When Rembrandt's St. Bartholomew was sold at Sotheby's fortnight ago for $532,000--fifth highest auction price ever paid for a painting--the buyer was Agnew's, a London art firm. But Agnew's was merely acting for Oilman J. Paul Getty, 69, who let it slip last week that he now had the masterpiece hanging in his Sutton Place mansion outside London.
In Denmark for a five-day visit, Richard Nixon squired Pat through Copenhagen's dazzling Tivoli Gardens, careened around in a "dodgem" car there, and toured Hamlet's Kronborg Castle in Elsinore. Then he headed up to Rebild National Park in Jutland to keynote the annual Independence Day Festival there. Speaking before an audience of 40,000 in Rebild's natural amphitheater, the former Vice President drew cheers with an appeal for strength and unity in the face of Communism. Scarcely had he finished speak ing than tragedy struck one of the men who shared the platform with him. Softspoken, white-haired Henry R. Henius, 78, son of Dr. Max Henius, a Danish-born biochemist who founded the festival in 1912 to promote Danish-U.S. friendship, gripped the hand of a bishop's wife near him, gasped "Goodbye," and pitched forward. Within minutes he was dead of a heart attack.

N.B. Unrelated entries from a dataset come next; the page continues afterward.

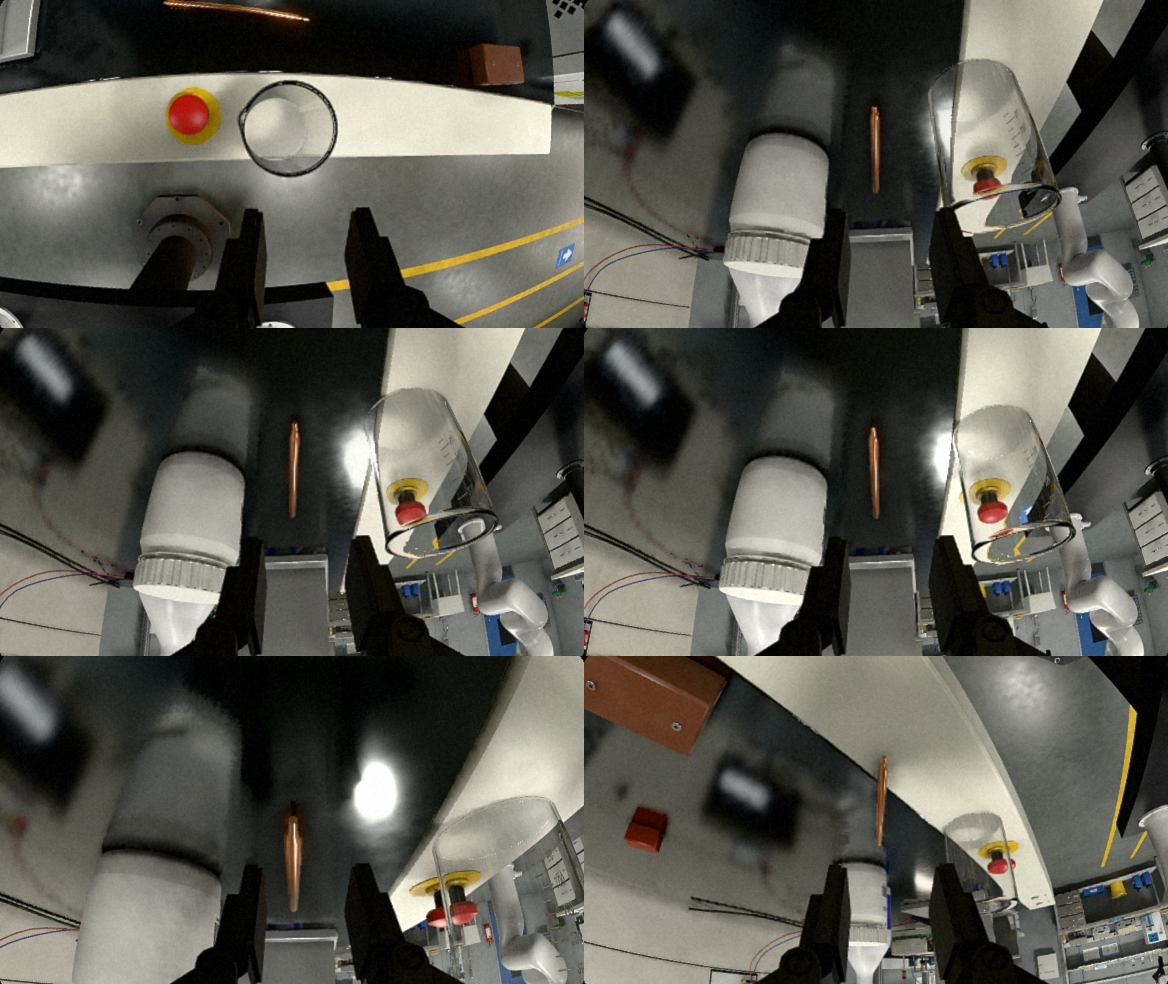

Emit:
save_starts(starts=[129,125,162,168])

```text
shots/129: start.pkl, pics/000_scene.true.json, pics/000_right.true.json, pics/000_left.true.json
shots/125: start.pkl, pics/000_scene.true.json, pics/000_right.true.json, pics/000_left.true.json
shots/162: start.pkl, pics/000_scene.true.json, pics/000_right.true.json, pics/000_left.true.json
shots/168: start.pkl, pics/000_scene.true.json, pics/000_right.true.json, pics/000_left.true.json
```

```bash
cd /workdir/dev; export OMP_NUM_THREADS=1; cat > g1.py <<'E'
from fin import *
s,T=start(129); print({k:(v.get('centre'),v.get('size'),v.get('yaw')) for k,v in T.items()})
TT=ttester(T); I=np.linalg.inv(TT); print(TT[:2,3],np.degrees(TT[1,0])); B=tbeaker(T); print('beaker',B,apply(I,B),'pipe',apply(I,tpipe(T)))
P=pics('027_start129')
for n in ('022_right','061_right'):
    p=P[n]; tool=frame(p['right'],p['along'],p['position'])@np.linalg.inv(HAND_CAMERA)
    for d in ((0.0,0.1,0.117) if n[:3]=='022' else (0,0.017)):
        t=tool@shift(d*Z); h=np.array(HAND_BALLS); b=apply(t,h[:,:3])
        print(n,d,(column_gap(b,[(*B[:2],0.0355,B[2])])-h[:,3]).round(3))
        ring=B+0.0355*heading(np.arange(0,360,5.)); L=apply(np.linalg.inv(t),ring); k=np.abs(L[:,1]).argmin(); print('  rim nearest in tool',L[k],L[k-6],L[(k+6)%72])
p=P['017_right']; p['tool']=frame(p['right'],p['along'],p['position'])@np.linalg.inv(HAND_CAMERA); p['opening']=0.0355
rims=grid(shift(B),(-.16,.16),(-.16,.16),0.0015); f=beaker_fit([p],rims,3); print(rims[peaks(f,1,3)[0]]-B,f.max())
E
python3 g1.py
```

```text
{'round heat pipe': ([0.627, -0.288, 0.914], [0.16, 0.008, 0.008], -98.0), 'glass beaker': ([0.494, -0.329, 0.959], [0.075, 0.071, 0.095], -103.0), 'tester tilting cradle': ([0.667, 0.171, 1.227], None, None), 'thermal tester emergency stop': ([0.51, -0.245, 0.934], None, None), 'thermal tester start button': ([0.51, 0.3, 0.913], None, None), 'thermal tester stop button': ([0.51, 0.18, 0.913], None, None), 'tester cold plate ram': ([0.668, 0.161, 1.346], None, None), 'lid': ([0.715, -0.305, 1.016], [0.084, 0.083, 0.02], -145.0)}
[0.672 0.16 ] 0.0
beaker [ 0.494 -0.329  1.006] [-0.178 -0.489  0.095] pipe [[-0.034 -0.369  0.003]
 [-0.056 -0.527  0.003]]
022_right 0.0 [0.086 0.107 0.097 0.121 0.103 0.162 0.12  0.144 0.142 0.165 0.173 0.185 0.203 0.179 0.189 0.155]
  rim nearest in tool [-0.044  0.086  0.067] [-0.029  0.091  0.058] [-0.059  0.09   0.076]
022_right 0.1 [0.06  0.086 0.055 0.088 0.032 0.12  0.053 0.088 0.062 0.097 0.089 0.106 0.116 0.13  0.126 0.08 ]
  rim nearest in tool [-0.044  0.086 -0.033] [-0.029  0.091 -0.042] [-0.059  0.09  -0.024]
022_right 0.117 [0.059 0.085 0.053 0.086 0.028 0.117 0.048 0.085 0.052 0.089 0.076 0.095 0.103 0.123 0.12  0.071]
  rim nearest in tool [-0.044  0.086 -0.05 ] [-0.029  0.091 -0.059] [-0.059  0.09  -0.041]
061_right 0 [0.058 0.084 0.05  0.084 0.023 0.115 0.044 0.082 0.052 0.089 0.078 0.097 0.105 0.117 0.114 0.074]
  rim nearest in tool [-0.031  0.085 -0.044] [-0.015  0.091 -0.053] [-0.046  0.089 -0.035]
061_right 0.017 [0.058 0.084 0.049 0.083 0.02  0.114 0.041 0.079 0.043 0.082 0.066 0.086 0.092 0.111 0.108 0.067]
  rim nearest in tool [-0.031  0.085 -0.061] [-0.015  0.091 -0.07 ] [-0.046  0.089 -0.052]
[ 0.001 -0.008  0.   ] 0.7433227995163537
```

"Ah, a new jazz fan, I believe," grinned touring Bandleader Benny Goodman, as he shook hands with another guest at the U.S. Embassy's Fourth of July reception in Moscow. But Benny dug the wrong cat. Arching his back, Nikita Khrushchev replied: "No, I don't like Goodman music. I like good music." All jazz started off "boo-boo-boo-boo-boo," complained the Soviet Premier, setting it to his own clopping time by dancing a jig on the front lawn of Spaso House. Russian or American, it was all Chinese to him, and so was that other whatchamacallit, abstract art. Amateur Painter Dwight Eisenhower once told him that modern art "makes me sick to the stomach," and Nikita bobbed his head approvingly: "It's the same with me."
In Show magazine, seamed old Story teller W. Somerset Maugham, 88, broke a long silence on his only marriage -- an eleven-year affair with Interior Decorator Syrie Wellcome. As Maugham tells it in Looking Back, it was a painful episode. Married in New Jersey in 1916 after a two-year love affair -- and a year after Syrie bore him a girl, their only child --they hit it off miserably. He found marriage a kind of human bondage, soon was demanding the right "to go and come when I liked." She took two lovers-- "I knew them both and had a very poor opinion of either," sniffed Maugham --and eventually got a French divorce in 1927. Maugham saw her only a few more times before she died in 1955 at 76, but lately he has been hearing from his daughter Elizabeth. Two months ago, she sued him for $648,900 for selling nine paintings that she claimed belonged to her.